CDK9 as part of P-TEFb binds to TAR RNA in the presence of Tat. (A) Different TAR sequences were used in our RNA binding studies. The wild-type TAR contained the entire TAR (60 nucleotides) and an additional 20 nucleotides to the HindIII site at its 3′ end. Δbulge lacked the 5′ bulge (circled boldface letters). Δloop lacked 4 nucleotides of the central loop (boldface letters). Only relevant nucleotides from the upper stem are presented; the rest of the loop is schematized by the railroad track. (B) All three TAR sequences were labeled equivalently, and Δloop migrated faster on these 10% polyacrylamide gels. Immunoprecipitated P-TEFb complex (from HeLa cells expressing HA-tagged CDK9) bound to the wild-type but not mutant TAR sequences only in the presence of Tat (compare lanes 1 and 2 to lanes 3, 4, 5, and 6).
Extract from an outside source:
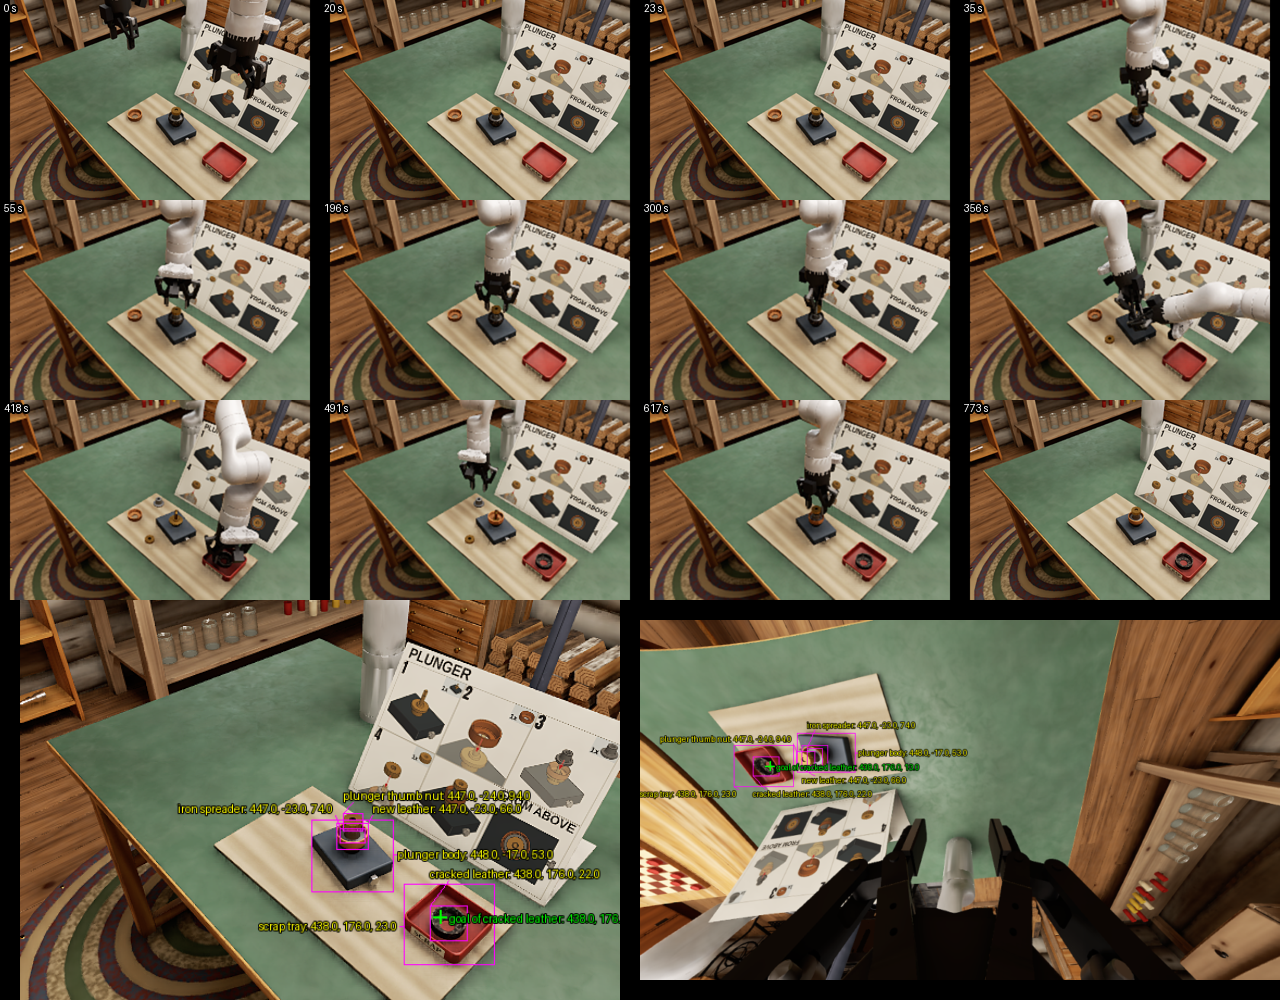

In the absence of HA-tagged CDK9 (wild-type HeLa cells), no binding to TAR was observed even in the presence of Tat (lanes 5 and 6). wt, wild type; nt, nucleotide(s).

FIG. 5

A model for interactions among Tat, P-TEFb, and TAR. CDK9 exists in the P-TEFb complex in cells. This complex minimally contains CDK9 and cyclin T1. Tat binds to P-TEFb in the absence of TAR. This complex has also been referred to as the Tat-TAK (Tat-associated kinase) complex. The assembly of the Tat–P-TEFb complex results in the formation of a high-affinity surface for the binding to TAR RNA. Both the 5′ bulge and central loop are required for these protein-RNA interactions. Upon binding to TAR, CDK9 can then phosphorylate the CTD of RNAPIIo and possibly other targets, which results in efficient elongation of viral transcription. Importantly, the kinase activity of CDK9 and the presence of cyclin T1 are required for these effects.